Sábado de la 3ª semana (A)

Lectura del santo evangelio según Mc (4, 35-41)

Aquel día, al atardecer, les dice Jesús: «Vamos a la otra orilla». Dejando a la gente, se lo llevaron en barca, como estaba; otras barcas lo acompañaban. Se levantó una fuerte tempestad y las olas rompían contra la barca hasta casi llenarla de agua. Él estaba en popa, dormido sobre un cabezal. Lo despertaron, diciéndole:

«Maestro, ¿no te importa que perezcamos?». Se puso en pie, increpó al viento y dijo al mar: «¡Silencio, enmudece!». El viento cesó y vino una gran calma. Él les dijo: «¿Por qué tenéis miedo? ¿Aún no tenéis fe?». Se llenaron de miedo y se decían unos a otros: «¿Pero quién es este? ¡Hasta el viento y el mar lo obedecen!».

Comentario:

“Maestro, ¿no te importa que nos hundamos?”

Son muchas las veces y circunstancias en las que podríamos dirigirnos a Jesucristo de esta manera, demandando de Él que intervenga ante lo que nos ocurre. Esa sensación de que la barca en la que navegamos se hunde no es ajena a nadie. Esa barca que puede ser nuestra propia vida, nuestra familia, nuestro trabajo o la misma Iglesia, que ante serias dificultades nos hace gritar al cielo: “Señor, esto se hunde”, “haz algo, Señor”, “¿o te importa que nos hundamos?”

Aquel día, en el lago, el Señor calmó la tempestad, aplacó las olas y cesó el viento. Y ahora alguno dice que eso fue allí, ante el pánico de los apóstoles y porque Él iba en la barca y no iba a quedarse sin los apóstoles, ahogados por la furia de la tormenta. Entonces no hemos leído el pasaje entero. Jesús amonesta a sus discípulos y les dirige dos preguntas: “¿por qué sois tan cobardes?” “¿Aún no tenéis fe?”

Somos muy dados a “rasgarnos las vestiduras” y ahogarnos incluso “en un vaso de agua”, sospechando que el Señor duerme, que está ausente, que no se interesa; en lugar de poner todo nuestro empeño en “achicar el agua de la barca” y “remar con fuerza”. Es más cómodo que el Señor nos quite el problema que buscar una solución.

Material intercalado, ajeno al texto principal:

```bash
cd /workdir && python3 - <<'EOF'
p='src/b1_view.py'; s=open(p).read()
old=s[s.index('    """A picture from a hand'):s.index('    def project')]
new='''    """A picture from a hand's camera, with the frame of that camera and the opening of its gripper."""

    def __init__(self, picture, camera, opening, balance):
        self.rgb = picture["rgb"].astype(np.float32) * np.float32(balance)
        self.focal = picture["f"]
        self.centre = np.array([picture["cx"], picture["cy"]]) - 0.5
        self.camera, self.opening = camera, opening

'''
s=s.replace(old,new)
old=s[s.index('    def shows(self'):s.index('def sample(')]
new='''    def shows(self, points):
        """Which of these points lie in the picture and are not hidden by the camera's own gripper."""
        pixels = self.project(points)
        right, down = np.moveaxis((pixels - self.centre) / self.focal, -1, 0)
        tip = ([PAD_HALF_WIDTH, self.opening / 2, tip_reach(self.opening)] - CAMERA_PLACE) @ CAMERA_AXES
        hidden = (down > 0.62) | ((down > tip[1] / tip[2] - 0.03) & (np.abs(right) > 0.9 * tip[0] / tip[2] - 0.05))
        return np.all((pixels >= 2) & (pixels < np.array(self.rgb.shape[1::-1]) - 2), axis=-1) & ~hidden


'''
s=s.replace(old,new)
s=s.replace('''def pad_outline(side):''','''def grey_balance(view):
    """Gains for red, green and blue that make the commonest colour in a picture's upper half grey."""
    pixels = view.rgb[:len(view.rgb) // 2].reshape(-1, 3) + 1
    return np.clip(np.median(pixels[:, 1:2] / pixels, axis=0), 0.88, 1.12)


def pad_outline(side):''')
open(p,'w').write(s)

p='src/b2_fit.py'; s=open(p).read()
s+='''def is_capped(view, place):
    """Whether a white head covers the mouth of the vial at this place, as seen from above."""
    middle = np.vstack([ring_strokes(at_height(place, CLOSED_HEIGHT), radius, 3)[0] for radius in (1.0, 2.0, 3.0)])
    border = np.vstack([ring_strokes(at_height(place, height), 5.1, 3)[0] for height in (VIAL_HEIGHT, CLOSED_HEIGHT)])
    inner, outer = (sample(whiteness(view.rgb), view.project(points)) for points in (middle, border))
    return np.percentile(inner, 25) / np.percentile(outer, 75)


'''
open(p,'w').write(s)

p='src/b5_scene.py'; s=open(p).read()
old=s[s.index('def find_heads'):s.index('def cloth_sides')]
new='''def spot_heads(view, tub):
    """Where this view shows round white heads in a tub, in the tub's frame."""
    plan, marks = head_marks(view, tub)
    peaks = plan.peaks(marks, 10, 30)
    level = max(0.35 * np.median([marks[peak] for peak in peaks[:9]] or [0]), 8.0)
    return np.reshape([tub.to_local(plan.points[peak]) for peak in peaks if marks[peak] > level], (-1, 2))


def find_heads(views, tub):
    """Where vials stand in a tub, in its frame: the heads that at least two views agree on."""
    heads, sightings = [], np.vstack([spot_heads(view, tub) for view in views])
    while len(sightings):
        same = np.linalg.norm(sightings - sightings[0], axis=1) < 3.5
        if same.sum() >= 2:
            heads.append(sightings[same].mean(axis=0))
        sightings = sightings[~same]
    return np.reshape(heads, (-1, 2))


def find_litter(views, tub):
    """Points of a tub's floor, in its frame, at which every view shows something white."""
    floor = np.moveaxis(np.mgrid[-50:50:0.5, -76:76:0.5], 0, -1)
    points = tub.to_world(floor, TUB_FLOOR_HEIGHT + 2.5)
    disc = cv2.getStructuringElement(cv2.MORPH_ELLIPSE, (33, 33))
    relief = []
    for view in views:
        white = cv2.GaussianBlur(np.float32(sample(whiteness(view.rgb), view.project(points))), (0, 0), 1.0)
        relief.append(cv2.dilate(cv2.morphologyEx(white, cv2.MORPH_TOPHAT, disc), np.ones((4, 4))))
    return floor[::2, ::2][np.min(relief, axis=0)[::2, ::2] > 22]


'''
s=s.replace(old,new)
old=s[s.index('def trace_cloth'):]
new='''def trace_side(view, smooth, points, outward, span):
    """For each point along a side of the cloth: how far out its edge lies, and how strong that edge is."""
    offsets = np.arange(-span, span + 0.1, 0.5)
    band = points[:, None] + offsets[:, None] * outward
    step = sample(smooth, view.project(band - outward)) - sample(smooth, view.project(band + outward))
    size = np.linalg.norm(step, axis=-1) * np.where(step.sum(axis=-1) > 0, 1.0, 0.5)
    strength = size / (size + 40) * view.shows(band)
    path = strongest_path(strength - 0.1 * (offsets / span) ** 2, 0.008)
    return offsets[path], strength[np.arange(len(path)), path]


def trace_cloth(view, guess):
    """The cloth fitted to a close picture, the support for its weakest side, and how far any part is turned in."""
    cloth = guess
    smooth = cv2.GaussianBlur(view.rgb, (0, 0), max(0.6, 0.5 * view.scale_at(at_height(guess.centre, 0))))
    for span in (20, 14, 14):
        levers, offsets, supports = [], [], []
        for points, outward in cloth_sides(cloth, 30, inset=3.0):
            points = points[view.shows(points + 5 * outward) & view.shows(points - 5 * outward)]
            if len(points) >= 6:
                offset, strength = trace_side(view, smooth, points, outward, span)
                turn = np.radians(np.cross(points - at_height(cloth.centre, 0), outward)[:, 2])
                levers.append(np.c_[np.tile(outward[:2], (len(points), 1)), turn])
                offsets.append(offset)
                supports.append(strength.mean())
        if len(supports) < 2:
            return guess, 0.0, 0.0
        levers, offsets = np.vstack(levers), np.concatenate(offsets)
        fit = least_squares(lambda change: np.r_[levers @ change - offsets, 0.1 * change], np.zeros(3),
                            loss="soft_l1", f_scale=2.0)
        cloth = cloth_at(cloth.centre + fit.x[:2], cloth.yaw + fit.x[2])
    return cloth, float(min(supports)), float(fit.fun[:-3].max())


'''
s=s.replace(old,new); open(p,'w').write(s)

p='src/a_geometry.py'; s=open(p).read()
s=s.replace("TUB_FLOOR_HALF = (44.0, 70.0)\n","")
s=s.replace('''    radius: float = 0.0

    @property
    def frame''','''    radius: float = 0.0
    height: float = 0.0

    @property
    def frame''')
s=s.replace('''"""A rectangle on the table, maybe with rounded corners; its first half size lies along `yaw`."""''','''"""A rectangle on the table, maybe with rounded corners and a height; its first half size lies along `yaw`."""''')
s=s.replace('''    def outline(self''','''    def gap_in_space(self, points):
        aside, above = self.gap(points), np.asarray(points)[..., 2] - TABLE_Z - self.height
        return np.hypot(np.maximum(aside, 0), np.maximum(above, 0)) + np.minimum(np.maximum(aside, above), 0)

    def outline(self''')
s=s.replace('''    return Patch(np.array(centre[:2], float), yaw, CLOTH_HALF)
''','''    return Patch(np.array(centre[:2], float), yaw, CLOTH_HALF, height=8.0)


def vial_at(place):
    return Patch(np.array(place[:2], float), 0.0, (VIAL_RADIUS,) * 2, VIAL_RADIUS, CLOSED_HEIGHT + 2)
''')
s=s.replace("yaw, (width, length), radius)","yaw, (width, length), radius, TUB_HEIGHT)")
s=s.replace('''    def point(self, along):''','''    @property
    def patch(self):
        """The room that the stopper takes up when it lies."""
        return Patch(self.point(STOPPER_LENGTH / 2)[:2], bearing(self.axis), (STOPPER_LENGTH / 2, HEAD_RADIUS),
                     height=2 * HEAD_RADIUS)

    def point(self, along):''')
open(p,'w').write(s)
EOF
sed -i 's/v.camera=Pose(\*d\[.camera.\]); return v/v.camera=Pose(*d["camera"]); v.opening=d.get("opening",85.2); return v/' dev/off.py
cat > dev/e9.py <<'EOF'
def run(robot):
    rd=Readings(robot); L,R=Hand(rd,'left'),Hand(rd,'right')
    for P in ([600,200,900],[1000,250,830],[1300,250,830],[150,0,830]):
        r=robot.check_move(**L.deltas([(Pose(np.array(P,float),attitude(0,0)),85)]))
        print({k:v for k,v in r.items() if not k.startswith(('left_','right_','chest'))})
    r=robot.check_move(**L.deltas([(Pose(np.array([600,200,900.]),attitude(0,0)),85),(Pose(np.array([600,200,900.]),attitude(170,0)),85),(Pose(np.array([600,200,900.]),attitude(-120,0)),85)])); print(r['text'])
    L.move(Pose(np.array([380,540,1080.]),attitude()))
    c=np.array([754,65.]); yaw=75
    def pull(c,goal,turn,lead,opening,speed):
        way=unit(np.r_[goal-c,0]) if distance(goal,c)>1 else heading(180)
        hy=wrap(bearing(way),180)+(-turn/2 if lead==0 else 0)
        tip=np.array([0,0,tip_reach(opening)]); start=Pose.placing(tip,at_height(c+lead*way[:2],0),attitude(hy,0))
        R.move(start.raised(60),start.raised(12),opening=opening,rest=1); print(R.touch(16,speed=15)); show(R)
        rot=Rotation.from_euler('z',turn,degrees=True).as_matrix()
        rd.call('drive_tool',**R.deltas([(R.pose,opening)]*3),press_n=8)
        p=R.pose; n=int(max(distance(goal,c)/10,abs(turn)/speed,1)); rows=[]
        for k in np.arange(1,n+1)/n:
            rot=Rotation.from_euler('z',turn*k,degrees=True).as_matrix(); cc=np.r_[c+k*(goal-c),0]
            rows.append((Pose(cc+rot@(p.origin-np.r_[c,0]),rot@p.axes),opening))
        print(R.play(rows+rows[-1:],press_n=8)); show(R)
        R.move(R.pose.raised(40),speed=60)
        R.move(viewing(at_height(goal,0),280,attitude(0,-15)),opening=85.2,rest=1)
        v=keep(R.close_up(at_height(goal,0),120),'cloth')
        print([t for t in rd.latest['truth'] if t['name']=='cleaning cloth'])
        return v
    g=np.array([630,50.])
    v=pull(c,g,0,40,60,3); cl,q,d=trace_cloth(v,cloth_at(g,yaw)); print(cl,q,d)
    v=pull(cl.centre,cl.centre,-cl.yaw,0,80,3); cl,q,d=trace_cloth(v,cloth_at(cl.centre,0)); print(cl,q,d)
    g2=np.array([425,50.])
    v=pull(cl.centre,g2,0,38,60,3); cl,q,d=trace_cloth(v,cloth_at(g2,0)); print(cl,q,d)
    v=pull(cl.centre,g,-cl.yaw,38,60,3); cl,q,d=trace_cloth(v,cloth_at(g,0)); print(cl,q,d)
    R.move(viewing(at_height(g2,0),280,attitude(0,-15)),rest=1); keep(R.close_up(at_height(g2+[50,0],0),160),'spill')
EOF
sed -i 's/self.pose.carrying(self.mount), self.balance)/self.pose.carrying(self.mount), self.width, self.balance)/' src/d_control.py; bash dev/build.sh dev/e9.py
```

Jesús pregunta si aún no tienen fe, la fe nos da la certeza de que el Señor viene con nosotros, no estamos solos en ningún momento, somos constantemente objeto de su amor, e iluminados por la fe buscaremos solución a los problemas.

Claro que le importa al Señor que nos hundamos, por eso nos ha hecho capaces de mirar al cielo, de intuir soluciones, de buscar respuestas, de reconocerlo a nuestro lado aún cuando le creíamos dormido.